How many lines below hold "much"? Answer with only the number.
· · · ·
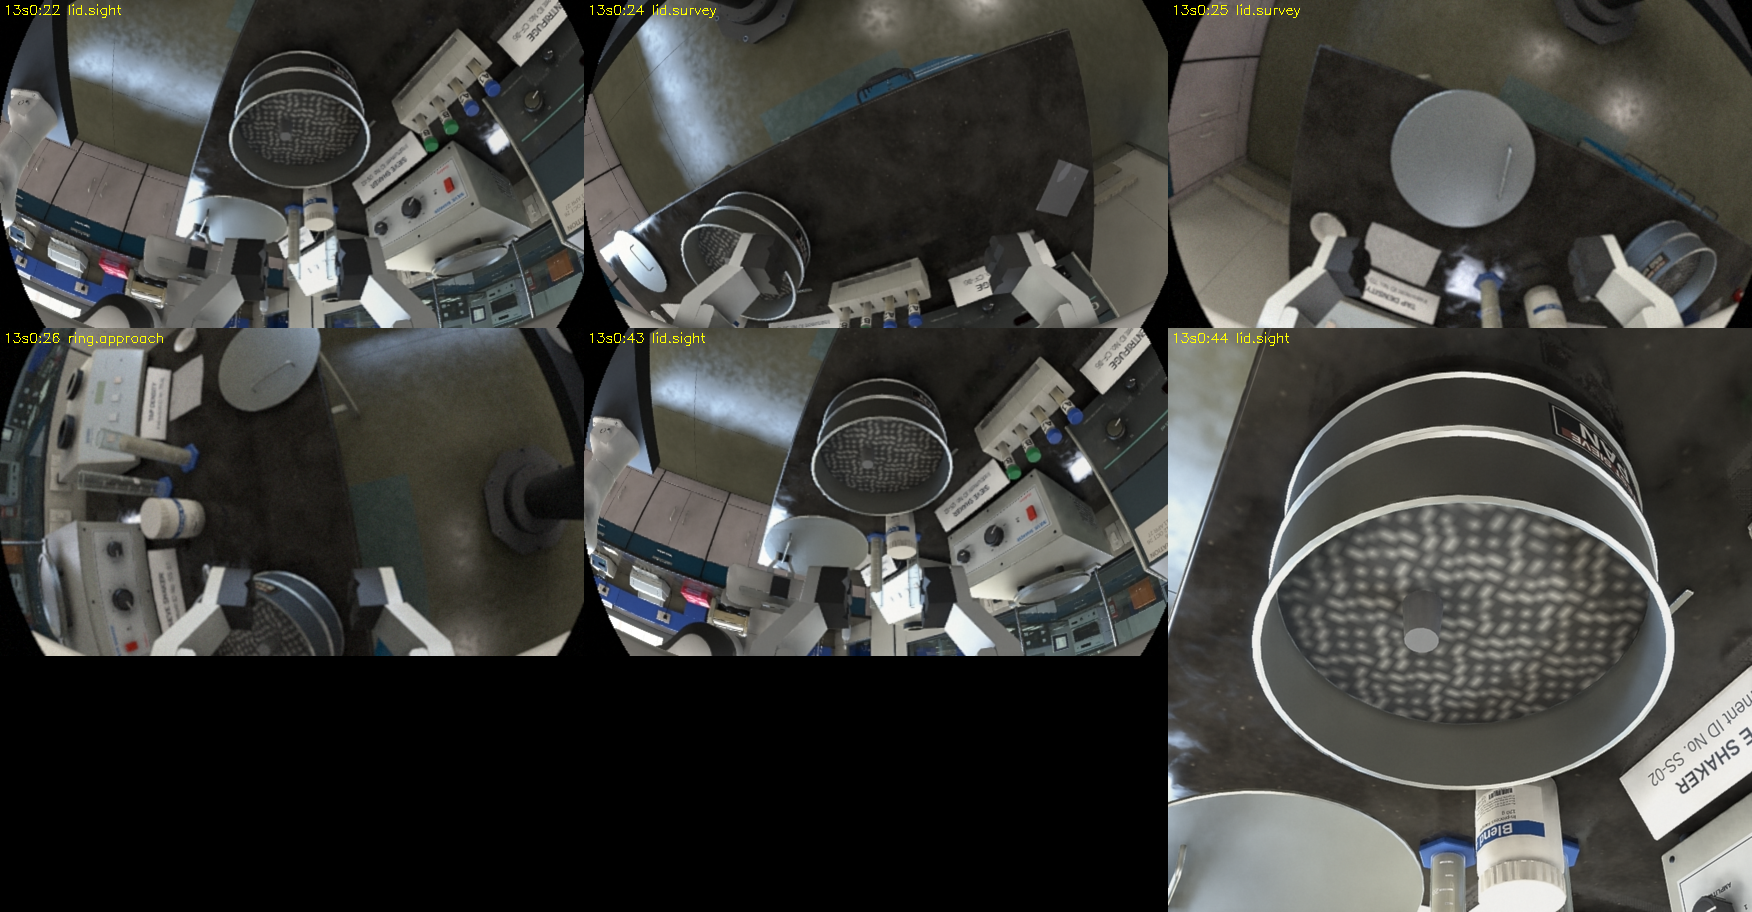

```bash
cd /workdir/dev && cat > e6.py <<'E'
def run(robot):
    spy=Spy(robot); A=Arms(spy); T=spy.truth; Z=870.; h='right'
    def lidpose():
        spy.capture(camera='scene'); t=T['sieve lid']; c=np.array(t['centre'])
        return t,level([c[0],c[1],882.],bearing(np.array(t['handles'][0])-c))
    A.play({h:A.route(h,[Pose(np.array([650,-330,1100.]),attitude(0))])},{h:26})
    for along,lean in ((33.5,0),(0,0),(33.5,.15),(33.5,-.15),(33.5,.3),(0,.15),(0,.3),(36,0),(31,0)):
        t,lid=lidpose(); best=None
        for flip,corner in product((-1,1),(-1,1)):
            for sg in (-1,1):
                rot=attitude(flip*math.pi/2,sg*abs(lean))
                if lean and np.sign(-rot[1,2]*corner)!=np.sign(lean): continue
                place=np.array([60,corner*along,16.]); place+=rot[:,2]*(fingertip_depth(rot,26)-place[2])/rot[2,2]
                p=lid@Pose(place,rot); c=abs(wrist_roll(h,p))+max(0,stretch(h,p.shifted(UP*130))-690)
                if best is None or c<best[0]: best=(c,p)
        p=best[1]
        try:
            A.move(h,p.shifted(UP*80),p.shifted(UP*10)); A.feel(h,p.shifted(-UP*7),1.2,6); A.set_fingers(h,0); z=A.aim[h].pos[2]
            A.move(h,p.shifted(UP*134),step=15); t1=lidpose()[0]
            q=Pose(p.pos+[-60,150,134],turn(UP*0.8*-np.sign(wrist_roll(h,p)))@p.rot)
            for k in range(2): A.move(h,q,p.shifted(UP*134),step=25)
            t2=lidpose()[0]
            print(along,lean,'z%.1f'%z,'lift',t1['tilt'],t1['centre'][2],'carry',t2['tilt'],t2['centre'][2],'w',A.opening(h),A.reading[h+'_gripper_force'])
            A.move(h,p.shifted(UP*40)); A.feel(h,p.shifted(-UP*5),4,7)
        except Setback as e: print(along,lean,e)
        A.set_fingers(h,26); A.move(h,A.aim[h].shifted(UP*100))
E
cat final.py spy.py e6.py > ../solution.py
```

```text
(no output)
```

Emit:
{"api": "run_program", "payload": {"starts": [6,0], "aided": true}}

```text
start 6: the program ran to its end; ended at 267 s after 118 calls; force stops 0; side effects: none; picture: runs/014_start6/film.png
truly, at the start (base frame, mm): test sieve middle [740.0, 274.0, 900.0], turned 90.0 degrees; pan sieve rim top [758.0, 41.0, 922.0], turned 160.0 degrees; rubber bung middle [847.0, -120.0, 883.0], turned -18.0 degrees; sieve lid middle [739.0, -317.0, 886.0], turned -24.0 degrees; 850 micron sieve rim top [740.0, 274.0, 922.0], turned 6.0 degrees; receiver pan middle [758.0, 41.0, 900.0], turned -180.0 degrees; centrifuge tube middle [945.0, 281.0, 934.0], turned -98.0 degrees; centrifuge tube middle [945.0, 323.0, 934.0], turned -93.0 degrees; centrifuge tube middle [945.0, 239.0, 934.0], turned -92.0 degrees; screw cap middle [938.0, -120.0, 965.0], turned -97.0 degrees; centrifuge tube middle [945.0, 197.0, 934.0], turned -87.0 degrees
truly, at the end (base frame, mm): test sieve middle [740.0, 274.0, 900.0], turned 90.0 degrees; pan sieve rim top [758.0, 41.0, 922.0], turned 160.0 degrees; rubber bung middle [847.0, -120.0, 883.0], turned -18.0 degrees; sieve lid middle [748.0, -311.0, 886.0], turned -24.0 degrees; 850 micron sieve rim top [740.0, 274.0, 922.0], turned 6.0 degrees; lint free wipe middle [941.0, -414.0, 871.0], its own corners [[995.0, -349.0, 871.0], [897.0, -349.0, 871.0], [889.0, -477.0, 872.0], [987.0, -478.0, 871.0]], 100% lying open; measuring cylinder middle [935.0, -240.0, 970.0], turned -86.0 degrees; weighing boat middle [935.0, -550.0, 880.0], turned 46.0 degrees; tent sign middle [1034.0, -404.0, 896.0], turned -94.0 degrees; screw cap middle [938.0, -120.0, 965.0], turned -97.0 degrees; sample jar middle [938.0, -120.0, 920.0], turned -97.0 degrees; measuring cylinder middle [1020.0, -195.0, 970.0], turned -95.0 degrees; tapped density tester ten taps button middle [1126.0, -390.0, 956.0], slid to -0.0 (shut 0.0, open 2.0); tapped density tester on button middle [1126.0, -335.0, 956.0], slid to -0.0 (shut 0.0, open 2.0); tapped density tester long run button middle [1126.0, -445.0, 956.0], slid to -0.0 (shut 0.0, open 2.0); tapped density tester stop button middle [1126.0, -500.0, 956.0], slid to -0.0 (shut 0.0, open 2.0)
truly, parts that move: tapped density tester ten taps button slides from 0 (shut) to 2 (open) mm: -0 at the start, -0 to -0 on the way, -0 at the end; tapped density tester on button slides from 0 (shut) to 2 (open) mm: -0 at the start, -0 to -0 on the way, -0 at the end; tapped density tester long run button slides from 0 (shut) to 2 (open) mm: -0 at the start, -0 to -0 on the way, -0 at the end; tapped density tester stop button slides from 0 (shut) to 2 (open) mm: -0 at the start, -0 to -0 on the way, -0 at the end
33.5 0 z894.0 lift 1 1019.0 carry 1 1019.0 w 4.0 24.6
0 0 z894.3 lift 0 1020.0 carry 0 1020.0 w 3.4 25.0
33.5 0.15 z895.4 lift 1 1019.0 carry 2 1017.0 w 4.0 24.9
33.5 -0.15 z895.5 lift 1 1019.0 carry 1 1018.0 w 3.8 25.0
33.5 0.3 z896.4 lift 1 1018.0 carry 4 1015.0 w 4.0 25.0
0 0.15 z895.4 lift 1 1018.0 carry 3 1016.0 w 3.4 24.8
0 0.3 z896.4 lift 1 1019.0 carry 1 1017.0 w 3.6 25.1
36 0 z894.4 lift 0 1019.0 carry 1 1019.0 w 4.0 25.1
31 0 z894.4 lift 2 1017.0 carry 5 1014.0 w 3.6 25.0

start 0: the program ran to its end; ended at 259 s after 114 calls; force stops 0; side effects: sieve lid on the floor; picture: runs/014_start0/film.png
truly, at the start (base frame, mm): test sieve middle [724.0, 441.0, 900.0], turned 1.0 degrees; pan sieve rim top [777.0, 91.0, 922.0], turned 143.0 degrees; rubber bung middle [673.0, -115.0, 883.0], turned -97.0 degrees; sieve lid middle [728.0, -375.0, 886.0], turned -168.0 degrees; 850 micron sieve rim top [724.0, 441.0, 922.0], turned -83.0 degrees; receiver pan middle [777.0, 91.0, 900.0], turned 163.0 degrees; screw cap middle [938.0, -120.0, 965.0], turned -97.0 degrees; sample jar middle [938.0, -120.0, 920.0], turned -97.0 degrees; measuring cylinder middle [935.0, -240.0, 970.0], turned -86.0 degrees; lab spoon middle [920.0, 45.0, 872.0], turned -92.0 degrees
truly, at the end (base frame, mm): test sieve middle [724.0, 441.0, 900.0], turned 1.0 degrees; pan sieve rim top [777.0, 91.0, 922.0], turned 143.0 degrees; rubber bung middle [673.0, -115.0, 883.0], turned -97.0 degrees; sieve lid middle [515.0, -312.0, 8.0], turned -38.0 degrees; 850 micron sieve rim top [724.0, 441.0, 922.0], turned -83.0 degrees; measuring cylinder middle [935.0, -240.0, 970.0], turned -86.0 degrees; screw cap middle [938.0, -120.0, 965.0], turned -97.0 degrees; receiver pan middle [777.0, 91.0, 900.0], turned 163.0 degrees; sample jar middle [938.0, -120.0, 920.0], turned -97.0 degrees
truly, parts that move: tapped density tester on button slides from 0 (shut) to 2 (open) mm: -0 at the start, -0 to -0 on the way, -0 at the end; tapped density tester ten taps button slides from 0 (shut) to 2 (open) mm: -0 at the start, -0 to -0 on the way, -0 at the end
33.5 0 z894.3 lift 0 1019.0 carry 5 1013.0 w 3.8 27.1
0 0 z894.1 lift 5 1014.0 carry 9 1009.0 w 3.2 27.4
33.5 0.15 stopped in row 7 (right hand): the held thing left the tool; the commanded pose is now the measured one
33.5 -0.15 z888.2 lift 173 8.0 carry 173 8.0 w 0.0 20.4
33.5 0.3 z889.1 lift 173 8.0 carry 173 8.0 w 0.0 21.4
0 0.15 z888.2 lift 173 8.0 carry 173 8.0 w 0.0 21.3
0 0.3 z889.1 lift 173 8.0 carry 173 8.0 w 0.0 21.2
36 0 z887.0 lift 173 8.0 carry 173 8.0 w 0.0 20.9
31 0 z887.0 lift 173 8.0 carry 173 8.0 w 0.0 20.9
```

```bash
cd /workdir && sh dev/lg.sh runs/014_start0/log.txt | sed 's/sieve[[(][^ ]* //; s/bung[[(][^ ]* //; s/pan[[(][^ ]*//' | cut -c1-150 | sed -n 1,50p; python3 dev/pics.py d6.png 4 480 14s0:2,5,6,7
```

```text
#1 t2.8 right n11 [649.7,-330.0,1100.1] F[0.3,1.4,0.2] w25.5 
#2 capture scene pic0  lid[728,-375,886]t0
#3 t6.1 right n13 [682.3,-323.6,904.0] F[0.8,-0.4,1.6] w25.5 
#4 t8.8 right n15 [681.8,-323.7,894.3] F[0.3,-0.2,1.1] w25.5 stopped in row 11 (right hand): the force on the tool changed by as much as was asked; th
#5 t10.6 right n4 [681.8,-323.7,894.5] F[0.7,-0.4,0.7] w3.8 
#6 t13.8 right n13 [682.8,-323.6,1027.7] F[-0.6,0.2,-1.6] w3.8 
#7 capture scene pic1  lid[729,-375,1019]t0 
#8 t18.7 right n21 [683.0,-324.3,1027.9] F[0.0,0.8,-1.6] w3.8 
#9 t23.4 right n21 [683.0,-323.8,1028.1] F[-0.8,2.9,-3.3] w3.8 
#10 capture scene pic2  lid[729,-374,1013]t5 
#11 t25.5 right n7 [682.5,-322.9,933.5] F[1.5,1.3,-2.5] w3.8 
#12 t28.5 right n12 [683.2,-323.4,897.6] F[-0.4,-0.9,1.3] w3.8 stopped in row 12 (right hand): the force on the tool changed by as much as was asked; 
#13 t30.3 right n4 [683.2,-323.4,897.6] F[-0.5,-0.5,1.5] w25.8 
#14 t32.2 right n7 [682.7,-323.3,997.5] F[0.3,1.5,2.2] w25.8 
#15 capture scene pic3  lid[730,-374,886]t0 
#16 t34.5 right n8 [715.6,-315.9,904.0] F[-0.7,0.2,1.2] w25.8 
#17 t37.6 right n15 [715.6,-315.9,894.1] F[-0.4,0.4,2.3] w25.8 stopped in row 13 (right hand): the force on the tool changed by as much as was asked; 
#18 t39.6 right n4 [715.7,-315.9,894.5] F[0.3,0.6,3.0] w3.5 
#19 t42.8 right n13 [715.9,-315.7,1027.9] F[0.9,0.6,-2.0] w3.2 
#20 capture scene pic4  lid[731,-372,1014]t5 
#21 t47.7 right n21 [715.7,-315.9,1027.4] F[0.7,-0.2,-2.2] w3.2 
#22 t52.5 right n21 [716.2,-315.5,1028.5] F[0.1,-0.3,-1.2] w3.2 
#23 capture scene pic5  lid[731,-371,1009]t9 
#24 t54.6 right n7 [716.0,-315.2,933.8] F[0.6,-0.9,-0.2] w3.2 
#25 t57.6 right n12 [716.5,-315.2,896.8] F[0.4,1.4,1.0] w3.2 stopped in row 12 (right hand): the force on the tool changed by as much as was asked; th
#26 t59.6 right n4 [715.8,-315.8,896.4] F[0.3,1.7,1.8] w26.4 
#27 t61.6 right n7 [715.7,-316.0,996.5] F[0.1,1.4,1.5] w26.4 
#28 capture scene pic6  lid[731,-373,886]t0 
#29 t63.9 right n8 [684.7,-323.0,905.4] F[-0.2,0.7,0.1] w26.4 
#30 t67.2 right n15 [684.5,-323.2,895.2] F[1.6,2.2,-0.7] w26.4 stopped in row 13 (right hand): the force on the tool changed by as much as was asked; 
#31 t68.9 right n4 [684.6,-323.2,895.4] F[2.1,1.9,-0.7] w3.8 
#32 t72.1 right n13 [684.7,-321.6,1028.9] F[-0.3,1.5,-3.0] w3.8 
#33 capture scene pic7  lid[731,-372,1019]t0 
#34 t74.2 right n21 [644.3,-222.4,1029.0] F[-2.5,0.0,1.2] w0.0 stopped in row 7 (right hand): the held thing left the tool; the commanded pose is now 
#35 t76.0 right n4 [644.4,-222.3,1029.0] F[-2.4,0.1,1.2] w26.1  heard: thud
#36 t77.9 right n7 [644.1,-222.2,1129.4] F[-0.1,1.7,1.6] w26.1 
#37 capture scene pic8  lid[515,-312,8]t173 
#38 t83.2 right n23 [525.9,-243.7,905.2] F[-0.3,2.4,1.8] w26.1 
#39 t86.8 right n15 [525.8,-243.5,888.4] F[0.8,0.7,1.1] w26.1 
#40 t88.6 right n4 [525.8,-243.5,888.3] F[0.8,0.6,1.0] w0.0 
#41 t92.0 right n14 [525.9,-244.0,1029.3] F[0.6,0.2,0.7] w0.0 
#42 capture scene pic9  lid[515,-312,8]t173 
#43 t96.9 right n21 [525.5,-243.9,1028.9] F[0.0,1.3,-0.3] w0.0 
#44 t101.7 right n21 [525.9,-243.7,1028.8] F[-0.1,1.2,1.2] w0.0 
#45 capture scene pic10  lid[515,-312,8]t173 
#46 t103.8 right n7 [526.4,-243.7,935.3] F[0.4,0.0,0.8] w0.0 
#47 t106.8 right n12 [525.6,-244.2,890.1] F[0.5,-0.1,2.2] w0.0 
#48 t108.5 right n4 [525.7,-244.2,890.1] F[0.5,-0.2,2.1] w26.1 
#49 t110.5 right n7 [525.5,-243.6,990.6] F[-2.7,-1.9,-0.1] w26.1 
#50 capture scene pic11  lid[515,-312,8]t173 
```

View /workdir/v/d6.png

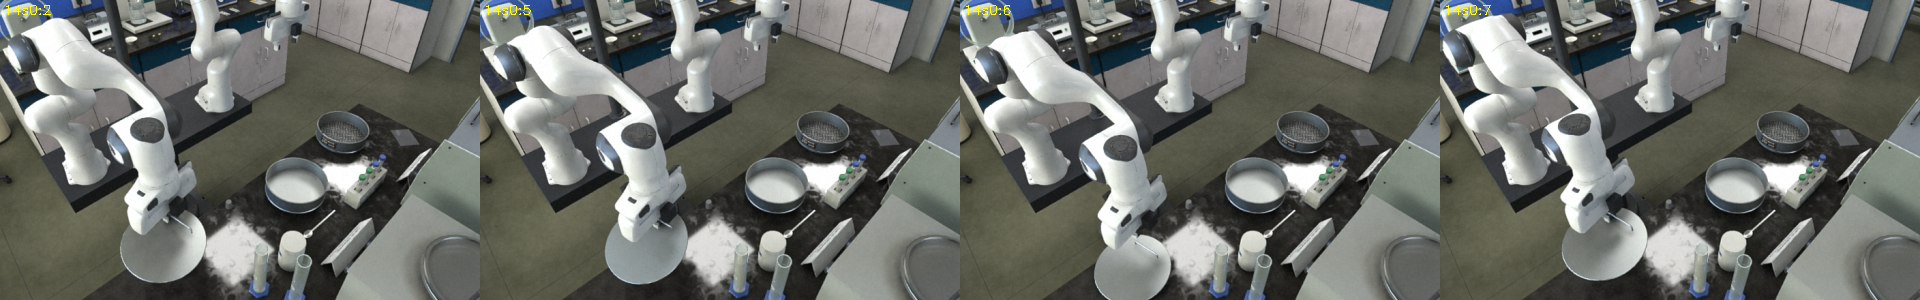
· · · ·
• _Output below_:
5